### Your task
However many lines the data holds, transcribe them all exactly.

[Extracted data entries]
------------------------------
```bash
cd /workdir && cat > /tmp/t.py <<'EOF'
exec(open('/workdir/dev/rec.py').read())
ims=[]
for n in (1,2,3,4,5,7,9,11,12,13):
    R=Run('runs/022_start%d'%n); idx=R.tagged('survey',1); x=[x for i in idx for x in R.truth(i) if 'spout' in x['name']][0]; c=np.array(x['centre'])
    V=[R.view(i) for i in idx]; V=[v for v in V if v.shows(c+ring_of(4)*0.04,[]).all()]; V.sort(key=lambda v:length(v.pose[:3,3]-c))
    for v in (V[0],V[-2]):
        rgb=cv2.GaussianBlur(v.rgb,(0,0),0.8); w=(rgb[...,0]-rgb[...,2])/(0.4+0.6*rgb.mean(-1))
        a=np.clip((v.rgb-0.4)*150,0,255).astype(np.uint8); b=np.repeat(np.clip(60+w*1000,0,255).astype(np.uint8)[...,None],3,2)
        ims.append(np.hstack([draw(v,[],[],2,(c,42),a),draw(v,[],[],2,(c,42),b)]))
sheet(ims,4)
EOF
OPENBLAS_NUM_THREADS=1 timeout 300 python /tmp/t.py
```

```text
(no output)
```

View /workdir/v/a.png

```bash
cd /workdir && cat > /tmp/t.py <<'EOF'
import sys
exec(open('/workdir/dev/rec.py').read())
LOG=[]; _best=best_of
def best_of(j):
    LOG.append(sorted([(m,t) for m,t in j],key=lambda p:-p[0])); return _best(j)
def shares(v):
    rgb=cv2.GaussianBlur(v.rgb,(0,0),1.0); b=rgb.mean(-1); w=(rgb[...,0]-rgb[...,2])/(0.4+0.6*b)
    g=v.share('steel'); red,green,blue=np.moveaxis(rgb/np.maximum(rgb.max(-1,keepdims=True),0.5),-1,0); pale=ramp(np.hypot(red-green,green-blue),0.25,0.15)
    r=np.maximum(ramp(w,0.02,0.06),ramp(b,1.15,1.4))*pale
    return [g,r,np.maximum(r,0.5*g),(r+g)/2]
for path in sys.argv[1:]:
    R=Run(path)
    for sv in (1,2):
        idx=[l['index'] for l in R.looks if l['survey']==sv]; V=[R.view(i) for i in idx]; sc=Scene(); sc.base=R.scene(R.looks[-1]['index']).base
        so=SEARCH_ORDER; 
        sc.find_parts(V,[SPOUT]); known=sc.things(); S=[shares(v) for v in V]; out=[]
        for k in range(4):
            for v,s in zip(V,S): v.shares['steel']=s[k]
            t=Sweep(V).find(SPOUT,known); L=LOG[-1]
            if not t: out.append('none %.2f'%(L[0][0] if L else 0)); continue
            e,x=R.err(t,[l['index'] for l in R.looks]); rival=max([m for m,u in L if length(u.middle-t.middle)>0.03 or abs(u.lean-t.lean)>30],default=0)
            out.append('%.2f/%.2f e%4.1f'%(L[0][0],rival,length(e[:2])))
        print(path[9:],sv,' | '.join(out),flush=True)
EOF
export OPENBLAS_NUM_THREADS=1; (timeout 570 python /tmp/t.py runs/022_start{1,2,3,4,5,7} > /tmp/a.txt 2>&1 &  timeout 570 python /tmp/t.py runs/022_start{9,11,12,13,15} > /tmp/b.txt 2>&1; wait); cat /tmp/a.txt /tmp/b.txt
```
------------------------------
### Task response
```bash
cd /workdir && cat > /tmp/t.py <<'EOF'
exec(open('/workdir/dev/rec.py').read())
ims=[]
for n in (1,2,3,4,5,7,9,11,12,13):
    R=Run('runs/022_start%d'%n); idx=R.tagged('survey',1); x=[x for i in idx for x in R.truth(i) if 'spout' in x['name']][0]; c=np.array(x['centre'])
    V=[R.view(i) for i in idx]; V=[v for v in V if v.shows(c+ring_of(4)*0.04,[]).all()]; V.sort(key=lambda v:length(v.pose[:3,3]-c))
    for v in (V[0],V[-2]):
        rgb=cv2.GaussianBlur(v.rgb,(0,0),0.8); w=(rgb[...,0]-rgb[...,2])/(0.4+0.6*rgb.mean(-1))
        a=np.clip((v.rgb-0.4)*150,0,255).astype(np.uint8); b=np.repeat(np.clip(60+w*1000,0,255).astype(np.uint8)[...,None],3,2)
        ims.append(np.hstack([draw(v,[],[],2,(c,42),a),draw(v,[],[],2,(c,42),b)]))
sheet(ims,4)
EOF
OPENBLAS_NUM_THREADS=1 timeout 300 python /tmp/t.py
```

```text
(no output)
```

View /workdir/v/a.png

```bash
cd /workdir && cat > /tmp/t.py <<'EOF'
import sys
exec(open('/workdir/dev/rec.py').read())
LOG=[]; _best=best_of
def best_of(j):
    LOG.append(sorted([(m,t) for m,t in j],key=lambda p:-p[0])); return _best(j)
def shares(v):
    rgb=cv2.GaussianBlur(v.rgb,(0,0),1.0); b=rgb.mean(-1); w=(rgb[...,0]-rgb[...,2])/(0.4+0.6*b)
    g=v.share('steel'); red,green,blue=np.moveaxis(rgb/np.maximum(rgb.max(-1,keepdims=True),0.5),-1,0); pale=ramp(np.hypot(red-green,green-blue),0.25,0.15)
    r=np.maximum(ramp(w,0.02,0.06),ramp(b,1.15,1.4))*pale
    return [g,r,np.maximum(r,0.5*g),(r+g)/2]
for path in sys.argv[1:]:
    R=Run(path)
    for sv in (1,2):
        idx=[l['index'] for l in R.looks if l['survey']==sv]; V=[R.view(i) for i in idx]; sc=Scene(); sc.base=R.scene(R.looks[-1]['index']).base
        so=SEARCH_ORDER; 
        sc.find_parts(V,[SPOUT]); known=sc.things(); S=[shares(v) for v in V]; out=[]
        for k in range(4):
            for v,s in zip(V,S): v.shares['steel']=s[k]
            t=Sweep(V).find(SPOUT,known); L=LOG[-1]
            if not t: out.append('none %.2f'%(L[0][0] if L else 0)); continue
            e,x=R.err(t,[l['index'] for l in R.looks]); rival=max([m for m,u in L if length(u.middle-t.middle)>0.03 or abs(u.lean-t.lean)>30],default=0)
            out.append('%.2f/%.2f e%4.1f'%(L[0][0],rival,length(e[:2])))
        print(path[9:],sv,' | '.join(out),flush=True)
EOF
export OPENBLAS_NUM_THREADS=1; (timeout 570 python /tmp/t.py runs/022_start{1,2,3,4,5,7} > /tmp/a.txt 2>&1 &  timeout 570 python /tmp/t.py runs/022_start{9,11,12,13,15} > /tmp/b.txt 2>&1; wait); cat /tmp/a.txt /tmp/b.txt
```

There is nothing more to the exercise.